Americans are growing further and further distanced from the natural world, other creatures and the land. Our Disney-ized, New Age-y image of animals as kindly brothers does not reflect the reality that animals, like people, deserve respect and distance and, when provoked, will act, not like Bambi or Balloo, but like the wild beasts they are.

The National Parks are places where over-civilized, over-malled and over-asphalted people can reconnect in a REAL way (in this case in a painfully real way) with nature as it is. If we lose the parks, we lose these places of contact and our culture will deserve all the bear maulings, hanta viruses and gila monster bites it gets.
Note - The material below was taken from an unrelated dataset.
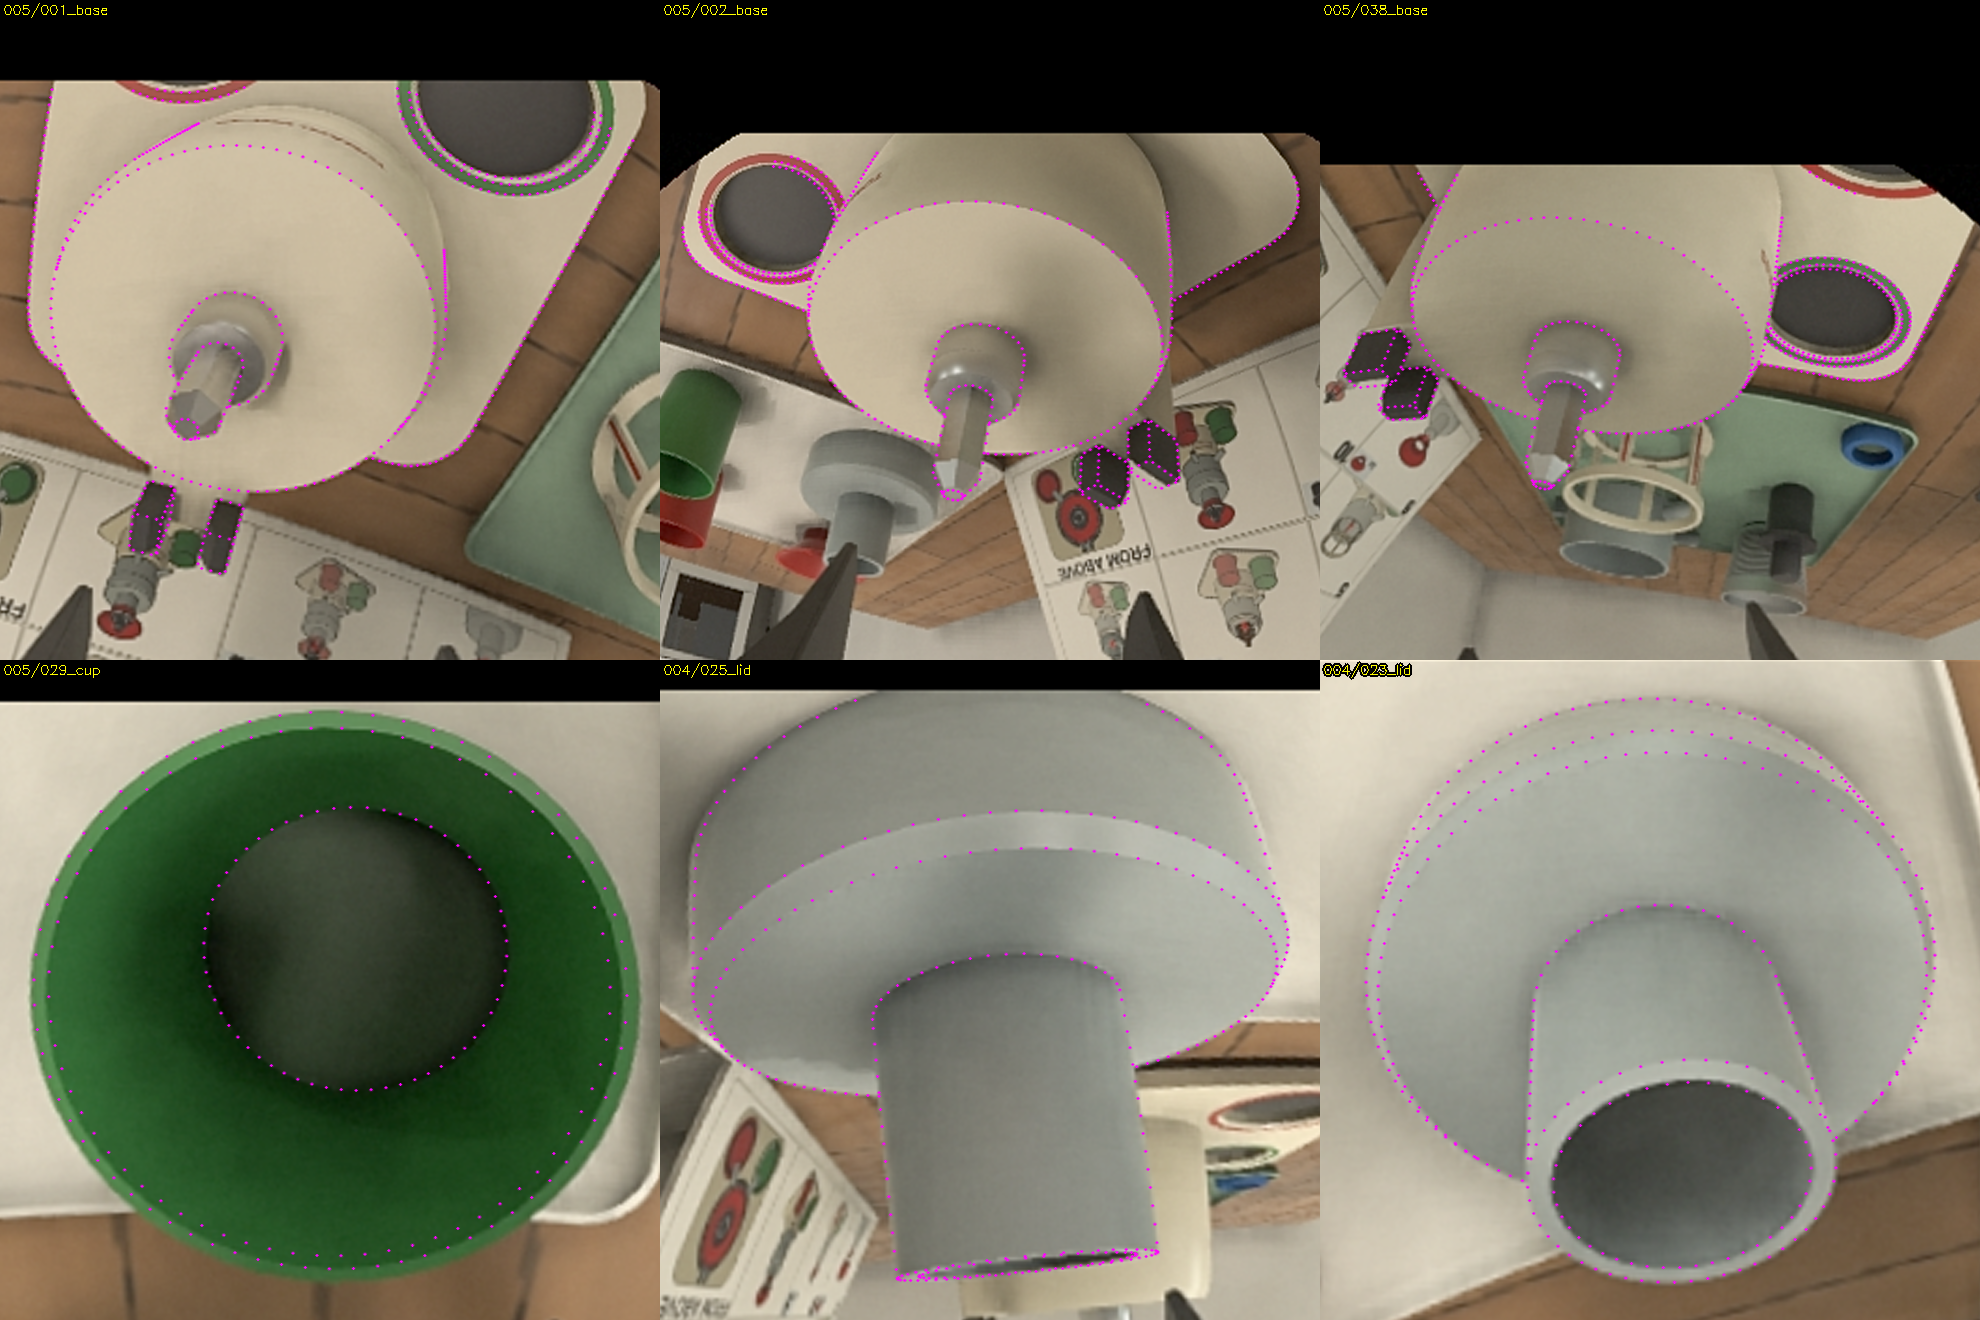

NPS Morning Report June 9 states man was homeless so he may not be 100% mentally fit.


How the hell do you know he was homeless?


And how does being homeless equate to not being mentally fit? I know that there are many homeless people that have psychological problems and ailments, but don't paint the picture that if someone is homeless he must have something wrong him mentally.


Anonymous: The NPS Morning Report (as stated in the post above and available to read on the NPS website) says he was homeless.

Mookie: C'mon. Anyone who puts a gila monster on their shoulders because he thinks it wants to be friends *isn't* all there...


Guess this is another case where a concealed weapon would have solved all the world's woes. Damn those wild animals are vicious!